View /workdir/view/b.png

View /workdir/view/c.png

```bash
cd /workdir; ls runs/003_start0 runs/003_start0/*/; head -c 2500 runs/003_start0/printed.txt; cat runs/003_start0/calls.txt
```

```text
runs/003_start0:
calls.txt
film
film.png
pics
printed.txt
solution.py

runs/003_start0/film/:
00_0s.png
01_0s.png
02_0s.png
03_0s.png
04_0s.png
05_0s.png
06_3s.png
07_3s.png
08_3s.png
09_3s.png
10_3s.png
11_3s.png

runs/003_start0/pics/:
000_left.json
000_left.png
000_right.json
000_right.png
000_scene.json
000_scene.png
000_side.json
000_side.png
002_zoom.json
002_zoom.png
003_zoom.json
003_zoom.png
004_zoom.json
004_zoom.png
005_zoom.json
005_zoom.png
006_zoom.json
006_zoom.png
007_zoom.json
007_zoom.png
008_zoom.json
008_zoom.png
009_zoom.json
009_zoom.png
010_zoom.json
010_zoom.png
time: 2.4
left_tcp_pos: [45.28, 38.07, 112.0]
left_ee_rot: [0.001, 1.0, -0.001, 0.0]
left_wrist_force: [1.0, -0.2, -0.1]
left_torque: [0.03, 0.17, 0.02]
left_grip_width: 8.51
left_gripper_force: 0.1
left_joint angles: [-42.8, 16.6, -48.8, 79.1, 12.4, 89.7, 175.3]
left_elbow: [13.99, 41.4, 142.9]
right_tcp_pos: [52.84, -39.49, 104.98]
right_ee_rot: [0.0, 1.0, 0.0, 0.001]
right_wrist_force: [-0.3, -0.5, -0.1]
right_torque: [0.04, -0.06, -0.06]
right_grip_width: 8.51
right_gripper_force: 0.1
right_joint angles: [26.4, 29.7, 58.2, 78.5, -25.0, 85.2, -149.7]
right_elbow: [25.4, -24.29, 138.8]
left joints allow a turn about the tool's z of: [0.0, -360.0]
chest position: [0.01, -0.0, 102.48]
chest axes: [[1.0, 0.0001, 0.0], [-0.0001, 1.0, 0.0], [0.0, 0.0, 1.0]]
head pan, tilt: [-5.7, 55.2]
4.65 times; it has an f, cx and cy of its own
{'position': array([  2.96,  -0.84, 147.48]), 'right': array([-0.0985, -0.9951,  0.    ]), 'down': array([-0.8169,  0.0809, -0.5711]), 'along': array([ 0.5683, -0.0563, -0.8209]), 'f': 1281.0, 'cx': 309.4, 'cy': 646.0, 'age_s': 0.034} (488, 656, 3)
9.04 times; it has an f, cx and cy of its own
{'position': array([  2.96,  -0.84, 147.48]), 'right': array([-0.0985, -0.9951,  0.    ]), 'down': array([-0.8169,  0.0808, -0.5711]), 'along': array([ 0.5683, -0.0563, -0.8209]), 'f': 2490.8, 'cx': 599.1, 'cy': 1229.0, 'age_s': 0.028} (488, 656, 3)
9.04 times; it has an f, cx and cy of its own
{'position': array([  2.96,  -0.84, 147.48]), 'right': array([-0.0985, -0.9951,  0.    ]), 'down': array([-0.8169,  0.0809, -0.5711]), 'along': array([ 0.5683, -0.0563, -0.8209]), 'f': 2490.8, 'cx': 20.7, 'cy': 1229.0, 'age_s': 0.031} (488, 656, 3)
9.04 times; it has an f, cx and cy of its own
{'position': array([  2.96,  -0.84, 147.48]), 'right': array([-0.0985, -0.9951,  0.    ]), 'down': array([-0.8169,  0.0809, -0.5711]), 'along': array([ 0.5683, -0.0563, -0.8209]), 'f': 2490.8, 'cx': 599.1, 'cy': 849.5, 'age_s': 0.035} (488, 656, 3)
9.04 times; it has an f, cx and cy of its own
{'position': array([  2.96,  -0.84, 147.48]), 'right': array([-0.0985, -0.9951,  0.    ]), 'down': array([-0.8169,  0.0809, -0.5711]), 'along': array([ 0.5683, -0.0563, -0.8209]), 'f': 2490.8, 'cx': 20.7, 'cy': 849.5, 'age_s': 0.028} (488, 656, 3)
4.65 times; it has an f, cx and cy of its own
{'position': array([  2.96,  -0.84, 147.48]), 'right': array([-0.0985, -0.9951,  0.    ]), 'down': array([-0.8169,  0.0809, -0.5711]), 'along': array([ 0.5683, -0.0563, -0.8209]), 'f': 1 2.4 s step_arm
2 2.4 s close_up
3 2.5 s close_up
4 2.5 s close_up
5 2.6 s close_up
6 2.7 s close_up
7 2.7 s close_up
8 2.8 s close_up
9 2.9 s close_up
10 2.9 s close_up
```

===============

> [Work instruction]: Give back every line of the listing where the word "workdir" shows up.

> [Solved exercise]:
View /workdir/view/b.png
View /workdir/view/c.png
cd /workdir; ls runs/003_start0 runs/003_start0/*/; head -c 2500 runs/003_start0/printed.txt; cat runs/003_start0/calls.txt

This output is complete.